Dicho esto, España aparece siempre como país bastante corrupto en el ranking publicado periódicamente por Transparency International. Que los “poderosos”, en sentido amplio del término, tengan más responsabilidad, no nos debe llevar a obviar que lo que nos pasa, en mayor o menor medida, es responsabilidad de todos.

No es por casualidad que durante el siglo XX, ningún otro país civilizado nos haya ganado en años de dictadura. Formamos parte de un Estado, España, que permitió que Franco muriera en la cama y que nos impusiera -por más maquillaje democrático y constitucional que se quiera añadir- su sucesor como jefe de Estado. Un Estado con ciudadanos que han escogido un presidente -al menos uno- de convicciones democráticas dudosas, otro que ha sido un gran mentiroso y algún otro, el nivel de frivolidad es sencillamente aterrador. Todo eso ni pasa por casualidad ni es ajeno al alto grado de corrupción que domina la sociedad española ni, en definitiva, es independiente del sistema de valores que nos es propio. Todo esto no es nuevo. Es lo de siempre y nos caracteriza. Lo que pasa es que la situación de crisis económica extrema que sufrimos y sus dramáticas consecuencias hacen que de repente no se tolere como habitualmente se había hecho.
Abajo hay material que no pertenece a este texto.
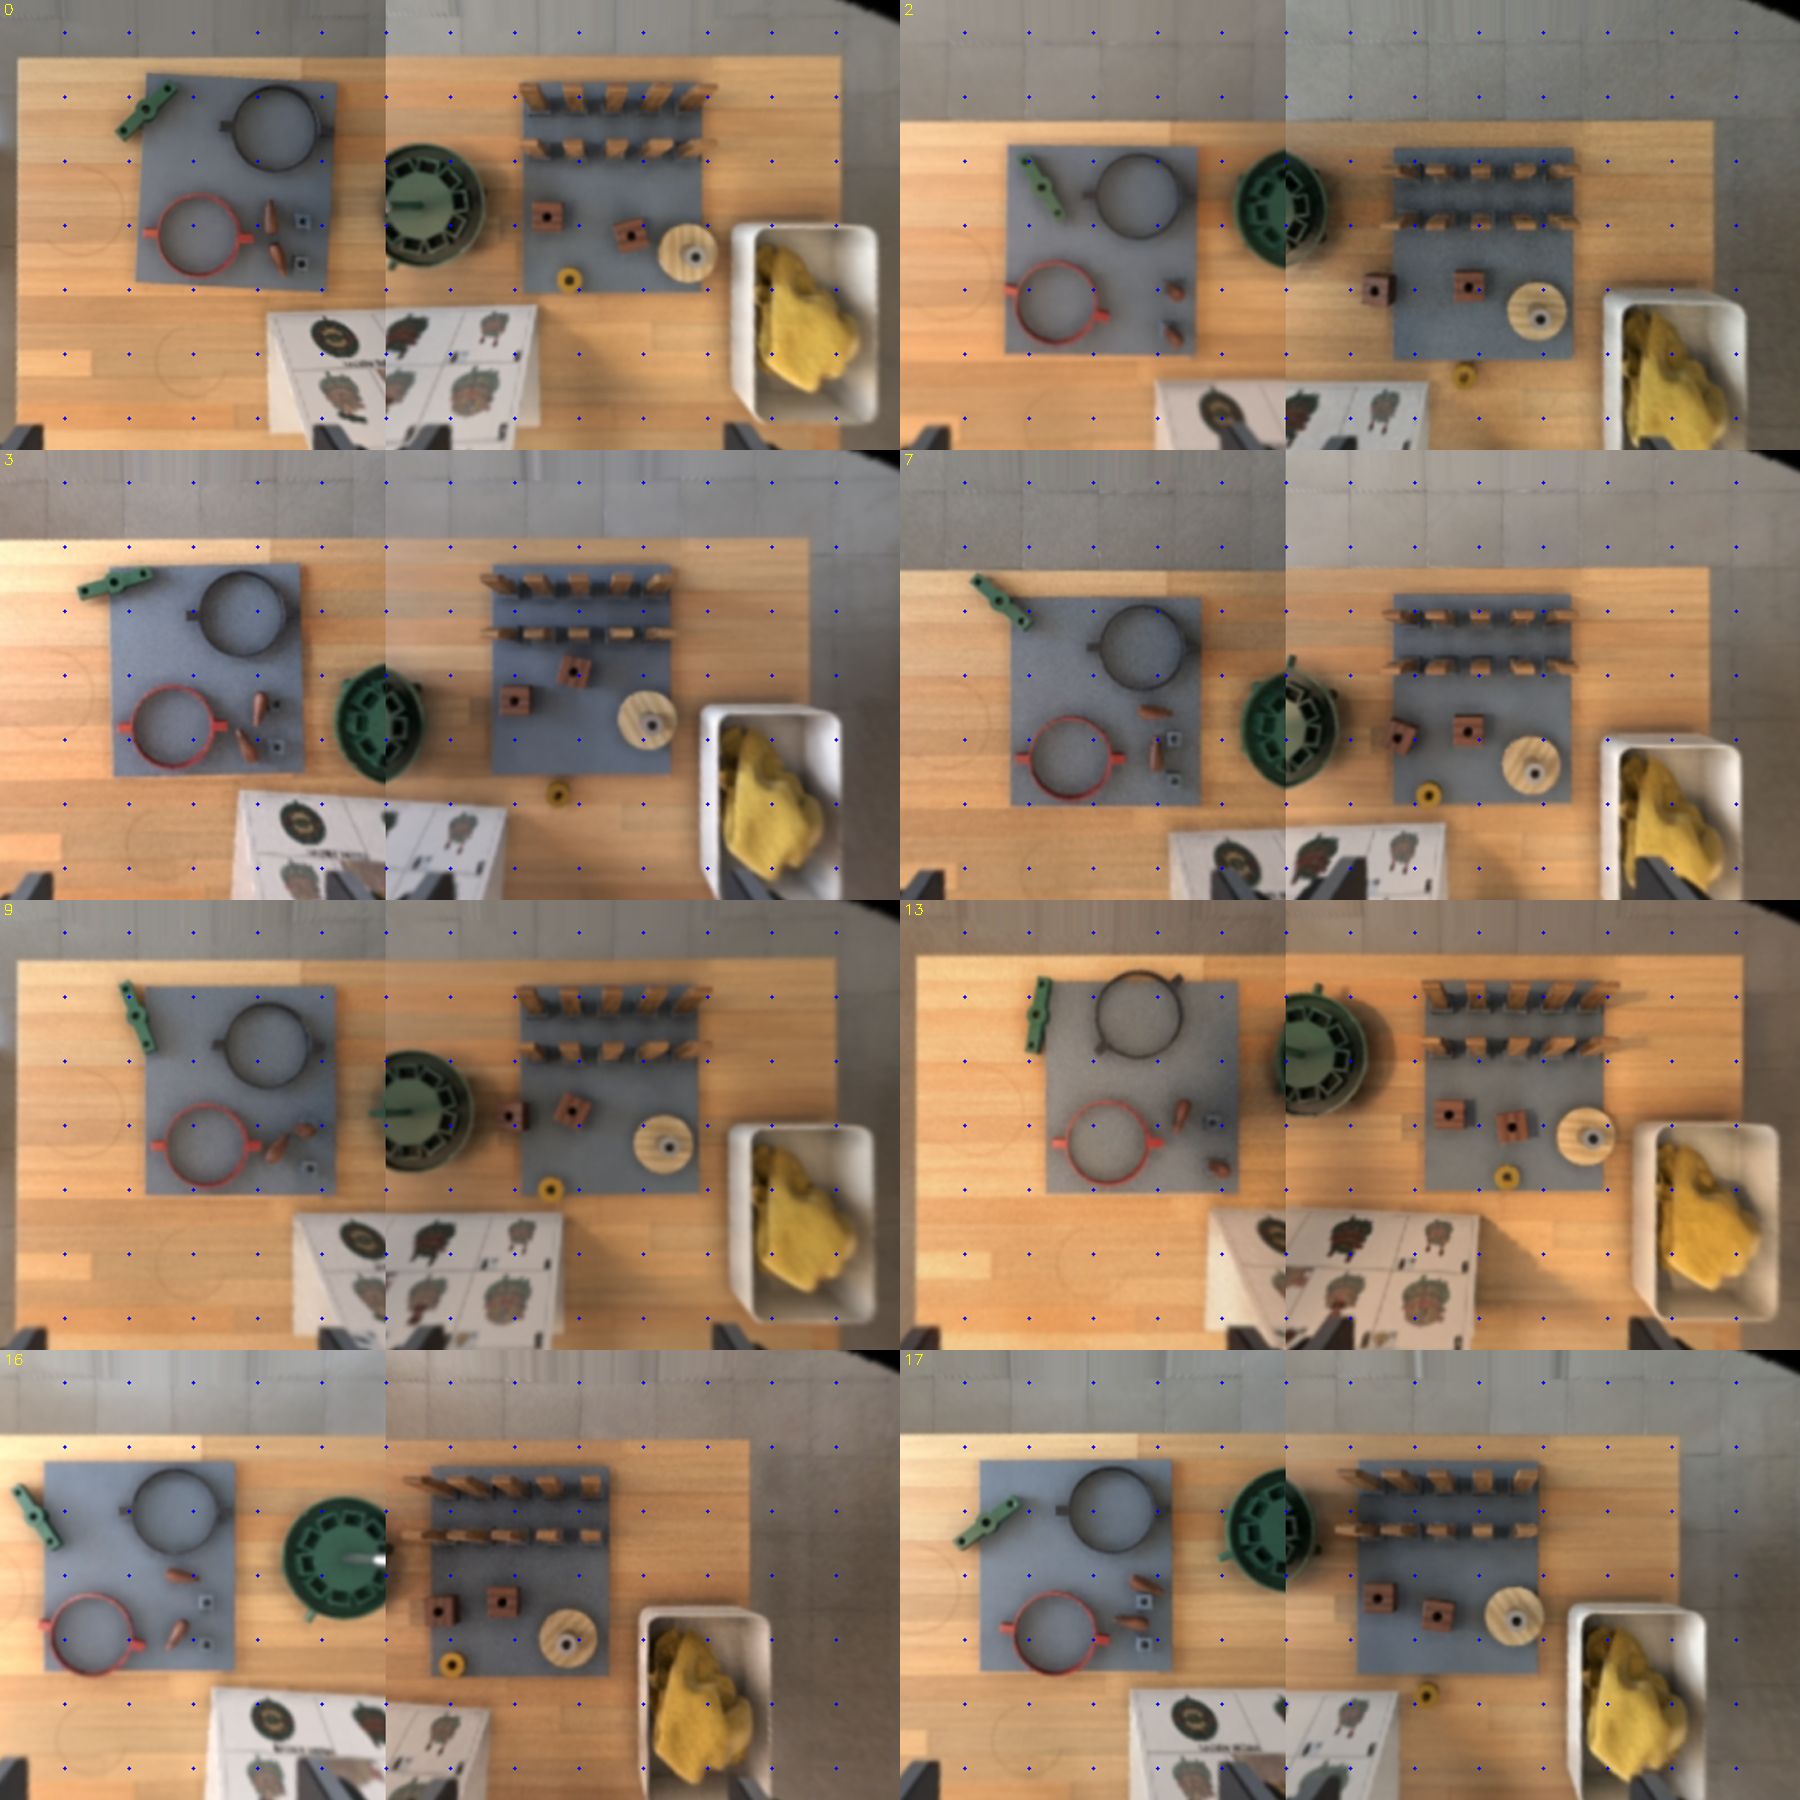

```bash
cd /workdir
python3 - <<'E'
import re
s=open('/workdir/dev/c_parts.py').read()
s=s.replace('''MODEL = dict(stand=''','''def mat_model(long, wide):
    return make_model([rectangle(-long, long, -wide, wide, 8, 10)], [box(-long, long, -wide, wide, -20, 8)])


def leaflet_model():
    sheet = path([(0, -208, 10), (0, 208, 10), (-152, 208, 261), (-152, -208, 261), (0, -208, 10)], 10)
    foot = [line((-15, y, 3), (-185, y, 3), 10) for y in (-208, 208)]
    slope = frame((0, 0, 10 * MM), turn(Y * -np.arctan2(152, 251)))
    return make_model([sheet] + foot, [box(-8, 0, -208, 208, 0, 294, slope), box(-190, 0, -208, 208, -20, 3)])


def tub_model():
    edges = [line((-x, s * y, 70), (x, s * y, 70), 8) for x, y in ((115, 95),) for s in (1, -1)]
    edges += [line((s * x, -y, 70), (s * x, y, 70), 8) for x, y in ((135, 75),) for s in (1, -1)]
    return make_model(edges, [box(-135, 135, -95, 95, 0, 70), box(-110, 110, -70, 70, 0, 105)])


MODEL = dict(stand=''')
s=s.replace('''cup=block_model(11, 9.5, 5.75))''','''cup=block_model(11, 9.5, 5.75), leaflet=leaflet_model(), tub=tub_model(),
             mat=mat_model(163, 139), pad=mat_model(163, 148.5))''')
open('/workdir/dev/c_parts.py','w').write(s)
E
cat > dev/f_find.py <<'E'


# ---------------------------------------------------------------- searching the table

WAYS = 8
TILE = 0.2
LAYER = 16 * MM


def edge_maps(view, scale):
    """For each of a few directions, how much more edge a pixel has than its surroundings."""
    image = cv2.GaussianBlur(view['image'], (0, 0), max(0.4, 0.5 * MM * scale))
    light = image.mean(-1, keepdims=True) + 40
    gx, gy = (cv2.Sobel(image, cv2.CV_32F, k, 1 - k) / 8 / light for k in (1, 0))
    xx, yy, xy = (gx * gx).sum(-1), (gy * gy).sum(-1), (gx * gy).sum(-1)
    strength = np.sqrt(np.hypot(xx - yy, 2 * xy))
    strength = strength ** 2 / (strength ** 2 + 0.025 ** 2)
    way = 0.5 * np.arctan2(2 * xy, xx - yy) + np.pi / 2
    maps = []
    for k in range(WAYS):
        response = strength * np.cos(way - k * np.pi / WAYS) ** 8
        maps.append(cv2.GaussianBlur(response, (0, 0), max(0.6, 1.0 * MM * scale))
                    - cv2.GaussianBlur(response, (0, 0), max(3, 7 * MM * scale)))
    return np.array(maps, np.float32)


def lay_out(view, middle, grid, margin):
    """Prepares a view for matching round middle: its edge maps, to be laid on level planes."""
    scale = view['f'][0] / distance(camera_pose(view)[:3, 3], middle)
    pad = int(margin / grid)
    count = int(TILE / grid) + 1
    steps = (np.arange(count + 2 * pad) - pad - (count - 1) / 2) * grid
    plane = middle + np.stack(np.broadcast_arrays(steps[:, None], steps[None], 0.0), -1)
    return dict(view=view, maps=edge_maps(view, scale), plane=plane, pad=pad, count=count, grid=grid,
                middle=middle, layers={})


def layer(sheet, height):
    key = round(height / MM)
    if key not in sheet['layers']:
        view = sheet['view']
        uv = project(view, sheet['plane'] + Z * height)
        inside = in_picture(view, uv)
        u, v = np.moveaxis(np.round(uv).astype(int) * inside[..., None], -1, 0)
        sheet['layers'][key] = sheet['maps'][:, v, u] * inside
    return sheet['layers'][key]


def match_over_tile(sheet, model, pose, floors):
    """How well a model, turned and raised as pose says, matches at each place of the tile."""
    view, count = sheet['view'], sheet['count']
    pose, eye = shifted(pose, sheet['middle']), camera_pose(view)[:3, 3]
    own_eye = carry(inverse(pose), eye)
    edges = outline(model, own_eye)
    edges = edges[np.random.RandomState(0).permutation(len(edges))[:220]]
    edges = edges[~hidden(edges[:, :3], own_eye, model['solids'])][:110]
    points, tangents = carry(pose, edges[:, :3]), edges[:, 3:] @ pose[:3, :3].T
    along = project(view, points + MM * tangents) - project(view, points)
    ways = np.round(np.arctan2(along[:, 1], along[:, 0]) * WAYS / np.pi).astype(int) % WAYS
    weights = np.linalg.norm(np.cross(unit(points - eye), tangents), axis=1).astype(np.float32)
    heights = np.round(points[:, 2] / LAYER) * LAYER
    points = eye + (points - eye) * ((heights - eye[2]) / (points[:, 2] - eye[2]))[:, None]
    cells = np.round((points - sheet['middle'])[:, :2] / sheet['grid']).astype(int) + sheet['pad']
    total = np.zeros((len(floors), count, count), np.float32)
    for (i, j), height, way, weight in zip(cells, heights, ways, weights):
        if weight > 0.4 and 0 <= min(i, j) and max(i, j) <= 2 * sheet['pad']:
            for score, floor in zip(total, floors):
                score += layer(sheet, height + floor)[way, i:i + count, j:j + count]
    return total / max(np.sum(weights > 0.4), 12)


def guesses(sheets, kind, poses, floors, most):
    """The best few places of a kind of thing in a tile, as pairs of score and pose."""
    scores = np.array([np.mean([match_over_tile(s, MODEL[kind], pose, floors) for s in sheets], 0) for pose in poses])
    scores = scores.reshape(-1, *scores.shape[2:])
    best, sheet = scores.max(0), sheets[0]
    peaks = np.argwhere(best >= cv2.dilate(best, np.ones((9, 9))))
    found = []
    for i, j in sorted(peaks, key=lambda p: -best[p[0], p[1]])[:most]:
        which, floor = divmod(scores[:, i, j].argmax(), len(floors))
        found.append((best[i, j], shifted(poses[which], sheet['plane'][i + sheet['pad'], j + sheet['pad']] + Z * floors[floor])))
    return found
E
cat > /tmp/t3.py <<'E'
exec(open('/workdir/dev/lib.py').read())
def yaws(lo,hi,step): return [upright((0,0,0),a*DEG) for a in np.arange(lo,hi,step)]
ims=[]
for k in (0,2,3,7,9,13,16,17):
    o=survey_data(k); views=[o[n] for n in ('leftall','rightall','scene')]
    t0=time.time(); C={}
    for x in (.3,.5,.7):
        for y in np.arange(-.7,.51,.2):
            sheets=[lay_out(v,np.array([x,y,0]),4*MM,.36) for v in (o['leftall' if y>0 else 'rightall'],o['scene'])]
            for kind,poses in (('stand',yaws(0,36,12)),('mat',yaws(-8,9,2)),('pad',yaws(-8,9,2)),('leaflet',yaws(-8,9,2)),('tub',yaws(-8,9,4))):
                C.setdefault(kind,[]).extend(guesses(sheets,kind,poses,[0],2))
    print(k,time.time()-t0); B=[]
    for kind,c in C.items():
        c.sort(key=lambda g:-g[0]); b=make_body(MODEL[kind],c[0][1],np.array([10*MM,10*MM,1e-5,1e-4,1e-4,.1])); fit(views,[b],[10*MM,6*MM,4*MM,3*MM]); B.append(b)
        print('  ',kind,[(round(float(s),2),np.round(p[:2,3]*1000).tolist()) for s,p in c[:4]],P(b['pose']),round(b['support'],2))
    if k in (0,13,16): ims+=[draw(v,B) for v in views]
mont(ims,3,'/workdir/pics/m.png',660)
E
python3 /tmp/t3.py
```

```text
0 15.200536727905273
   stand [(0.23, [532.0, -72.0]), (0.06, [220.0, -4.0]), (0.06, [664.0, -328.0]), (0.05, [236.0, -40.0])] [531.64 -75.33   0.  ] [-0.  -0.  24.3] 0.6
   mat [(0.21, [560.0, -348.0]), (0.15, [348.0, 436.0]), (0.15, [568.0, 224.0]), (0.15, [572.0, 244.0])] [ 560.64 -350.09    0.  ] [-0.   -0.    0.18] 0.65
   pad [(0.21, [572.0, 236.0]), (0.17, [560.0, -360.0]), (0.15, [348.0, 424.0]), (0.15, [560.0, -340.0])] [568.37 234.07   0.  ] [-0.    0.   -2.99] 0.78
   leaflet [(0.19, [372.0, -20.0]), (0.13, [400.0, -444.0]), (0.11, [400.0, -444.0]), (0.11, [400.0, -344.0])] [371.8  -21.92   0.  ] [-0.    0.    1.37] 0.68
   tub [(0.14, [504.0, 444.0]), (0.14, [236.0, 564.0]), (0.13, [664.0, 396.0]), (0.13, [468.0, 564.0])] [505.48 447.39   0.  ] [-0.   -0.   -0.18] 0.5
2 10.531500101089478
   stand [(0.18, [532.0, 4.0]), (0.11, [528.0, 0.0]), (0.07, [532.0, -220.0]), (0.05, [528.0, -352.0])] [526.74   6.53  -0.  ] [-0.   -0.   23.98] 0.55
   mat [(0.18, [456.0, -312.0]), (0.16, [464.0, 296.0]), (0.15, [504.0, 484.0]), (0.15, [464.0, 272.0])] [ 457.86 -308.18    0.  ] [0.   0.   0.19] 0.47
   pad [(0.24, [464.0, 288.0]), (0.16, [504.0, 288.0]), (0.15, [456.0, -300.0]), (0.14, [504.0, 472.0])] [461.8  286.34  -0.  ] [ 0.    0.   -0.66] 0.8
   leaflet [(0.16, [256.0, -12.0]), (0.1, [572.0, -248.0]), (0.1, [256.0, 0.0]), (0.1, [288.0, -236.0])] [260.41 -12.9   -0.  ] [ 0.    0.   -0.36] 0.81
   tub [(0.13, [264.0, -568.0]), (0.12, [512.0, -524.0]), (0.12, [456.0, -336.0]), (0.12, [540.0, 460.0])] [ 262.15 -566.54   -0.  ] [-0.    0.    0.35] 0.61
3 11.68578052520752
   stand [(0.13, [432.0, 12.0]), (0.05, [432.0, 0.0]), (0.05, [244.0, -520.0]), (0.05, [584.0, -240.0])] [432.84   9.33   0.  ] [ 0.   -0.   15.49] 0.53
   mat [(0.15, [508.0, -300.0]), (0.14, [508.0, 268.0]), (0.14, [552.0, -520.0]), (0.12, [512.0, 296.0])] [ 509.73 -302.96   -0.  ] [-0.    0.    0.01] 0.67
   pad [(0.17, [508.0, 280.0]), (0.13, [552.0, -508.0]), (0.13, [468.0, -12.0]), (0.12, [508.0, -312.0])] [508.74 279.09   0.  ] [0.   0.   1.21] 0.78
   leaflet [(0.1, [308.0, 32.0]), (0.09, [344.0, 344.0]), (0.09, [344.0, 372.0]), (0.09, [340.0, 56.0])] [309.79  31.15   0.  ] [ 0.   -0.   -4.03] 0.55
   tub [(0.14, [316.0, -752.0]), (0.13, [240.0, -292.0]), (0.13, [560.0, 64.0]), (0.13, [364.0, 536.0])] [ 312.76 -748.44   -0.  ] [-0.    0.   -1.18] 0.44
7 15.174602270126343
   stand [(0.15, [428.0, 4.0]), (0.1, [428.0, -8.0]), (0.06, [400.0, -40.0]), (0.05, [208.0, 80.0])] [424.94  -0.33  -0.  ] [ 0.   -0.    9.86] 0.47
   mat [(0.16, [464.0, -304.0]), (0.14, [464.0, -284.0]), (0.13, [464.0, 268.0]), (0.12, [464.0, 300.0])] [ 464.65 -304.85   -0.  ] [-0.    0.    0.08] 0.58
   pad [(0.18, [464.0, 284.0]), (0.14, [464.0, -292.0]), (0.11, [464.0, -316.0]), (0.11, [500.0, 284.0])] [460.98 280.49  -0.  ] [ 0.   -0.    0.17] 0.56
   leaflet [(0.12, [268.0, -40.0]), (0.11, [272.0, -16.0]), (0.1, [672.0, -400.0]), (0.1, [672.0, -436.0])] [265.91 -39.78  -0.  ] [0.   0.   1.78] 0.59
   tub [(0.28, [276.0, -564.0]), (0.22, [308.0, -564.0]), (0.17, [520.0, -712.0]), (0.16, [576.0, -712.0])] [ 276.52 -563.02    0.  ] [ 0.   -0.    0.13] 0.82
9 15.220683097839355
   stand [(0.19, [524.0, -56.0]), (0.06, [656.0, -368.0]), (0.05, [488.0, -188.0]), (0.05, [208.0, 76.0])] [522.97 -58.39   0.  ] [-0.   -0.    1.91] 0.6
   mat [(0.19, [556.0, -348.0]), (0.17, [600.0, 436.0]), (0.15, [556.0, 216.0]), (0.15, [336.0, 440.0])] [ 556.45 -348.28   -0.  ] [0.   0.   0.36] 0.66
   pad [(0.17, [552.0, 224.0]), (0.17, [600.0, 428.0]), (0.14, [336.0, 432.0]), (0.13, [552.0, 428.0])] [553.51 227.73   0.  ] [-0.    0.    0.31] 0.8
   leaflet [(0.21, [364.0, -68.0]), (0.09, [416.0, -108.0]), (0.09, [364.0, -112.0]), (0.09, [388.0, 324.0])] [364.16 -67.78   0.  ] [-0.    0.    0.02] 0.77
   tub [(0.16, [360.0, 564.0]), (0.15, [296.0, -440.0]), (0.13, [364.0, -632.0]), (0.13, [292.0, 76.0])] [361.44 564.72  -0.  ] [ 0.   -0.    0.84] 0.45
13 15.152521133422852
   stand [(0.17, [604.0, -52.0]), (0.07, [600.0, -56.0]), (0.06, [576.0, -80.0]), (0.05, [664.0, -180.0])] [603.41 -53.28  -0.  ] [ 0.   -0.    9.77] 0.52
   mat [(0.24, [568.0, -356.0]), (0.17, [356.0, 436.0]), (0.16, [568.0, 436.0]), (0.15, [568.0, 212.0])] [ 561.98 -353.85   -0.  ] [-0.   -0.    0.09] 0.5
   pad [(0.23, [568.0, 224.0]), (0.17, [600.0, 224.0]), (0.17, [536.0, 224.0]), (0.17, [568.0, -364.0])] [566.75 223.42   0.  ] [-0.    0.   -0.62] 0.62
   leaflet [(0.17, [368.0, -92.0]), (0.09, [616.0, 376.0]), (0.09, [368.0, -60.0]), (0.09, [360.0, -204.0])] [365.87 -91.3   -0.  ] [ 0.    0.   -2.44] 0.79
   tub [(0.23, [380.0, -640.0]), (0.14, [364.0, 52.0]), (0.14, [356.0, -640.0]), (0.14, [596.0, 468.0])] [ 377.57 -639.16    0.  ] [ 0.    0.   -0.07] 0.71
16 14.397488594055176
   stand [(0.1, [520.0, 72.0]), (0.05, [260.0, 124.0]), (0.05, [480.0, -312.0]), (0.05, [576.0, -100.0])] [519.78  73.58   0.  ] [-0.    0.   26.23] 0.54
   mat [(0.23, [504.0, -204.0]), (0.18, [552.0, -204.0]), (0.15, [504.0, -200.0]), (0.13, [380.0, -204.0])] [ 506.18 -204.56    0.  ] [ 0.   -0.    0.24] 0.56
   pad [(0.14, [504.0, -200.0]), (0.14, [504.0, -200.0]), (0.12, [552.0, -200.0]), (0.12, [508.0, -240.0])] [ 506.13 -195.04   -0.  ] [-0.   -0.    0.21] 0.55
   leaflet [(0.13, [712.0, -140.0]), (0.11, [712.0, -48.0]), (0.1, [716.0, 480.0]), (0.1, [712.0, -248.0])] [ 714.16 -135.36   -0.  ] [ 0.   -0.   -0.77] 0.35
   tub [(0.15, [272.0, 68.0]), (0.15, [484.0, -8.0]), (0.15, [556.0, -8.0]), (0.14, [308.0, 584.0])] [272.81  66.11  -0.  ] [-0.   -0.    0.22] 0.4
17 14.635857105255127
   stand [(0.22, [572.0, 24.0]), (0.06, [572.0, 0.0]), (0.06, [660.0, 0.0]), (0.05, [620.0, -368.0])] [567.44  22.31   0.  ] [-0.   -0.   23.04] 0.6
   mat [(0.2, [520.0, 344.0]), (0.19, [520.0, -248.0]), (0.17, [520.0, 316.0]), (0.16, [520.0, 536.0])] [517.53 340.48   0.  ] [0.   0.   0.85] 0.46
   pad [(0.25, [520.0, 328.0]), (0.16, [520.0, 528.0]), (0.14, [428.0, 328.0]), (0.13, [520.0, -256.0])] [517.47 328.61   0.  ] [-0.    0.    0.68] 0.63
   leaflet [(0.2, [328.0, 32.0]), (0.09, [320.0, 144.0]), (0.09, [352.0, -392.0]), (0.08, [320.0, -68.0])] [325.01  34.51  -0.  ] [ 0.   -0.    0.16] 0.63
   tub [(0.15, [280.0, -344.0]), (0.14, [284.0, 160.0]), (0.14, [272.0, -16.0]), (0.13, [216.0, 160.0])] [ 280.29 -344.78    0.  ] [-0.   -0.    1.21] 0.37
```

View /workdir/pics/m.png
Un último apunte. Esconder la cabeza bajo el ala y continuar dominados más por la estética que por la ética, no ayuda. Que alguien vea bien que el presidente del Gobierno, el de la Generalitat, el alcalde de Barcelona o el de Madrid cobren 70.000, 80.000 o 100.000 euros en un país de mileuristas con millones de parados dice poco en favor nuestro. Se puede entender como reacción visceral, pero nos equivocamos.

No hay que ir a los sueldos de los directivos de las grandes compañías del Ibex 35. Basta con los de empresas más modestas para darse cuenta de que los sueldos de los políticos no se corresponden al nivel de responsabilidad que les reclamamos. El caso Bárcenas será cierto o no, pero nadie se debería sorprender de que este caso pueda acabar dándose cuando, repito, la estética domina sobre la ética, y los sueldos no son competitivos. Está claro que la solución no es hacer ver que cobras poco, asociándolo a un valor positivo, al tiempo que desarrollas mecanismos de cobro alternativos e ilegales. Lo que hace falta es transparencia, sueldos adecuados a las responsabilidades, competencia y actitudes éticas. Y un marco legal adecuado, incluyendo una Administración de Justicia impecable y confiable.

Los que nos representan y en general los que mandan tienen más responsabilidad en lo que está sucediendo. Los medios y la Justicia también. Pero no la tienen toda. Ellos deben ponerse de acuerdo para cambiar el marco legal, el sistema de financiación de los partidos y el sistema electoral, etc. Pero con esto no es suficiente. Hay formación. Hay que modificar valores, actitudes y comportamientos inadecuados y demasiado compartidos.

Que el sufrimiento excesivo actual y la indignación social que se deriva no nos impidan ir más allá de estos casos de corrupción vistosos, que solo es la punta del iceberg. Debemos ser capaces de atacar también la raíz del problema, que afecta a una parte demasiado grande de la sociedad, por activa (comportamientos no deseables) o por pasiva (tolerancia cuando el protagonista no es un poderoso).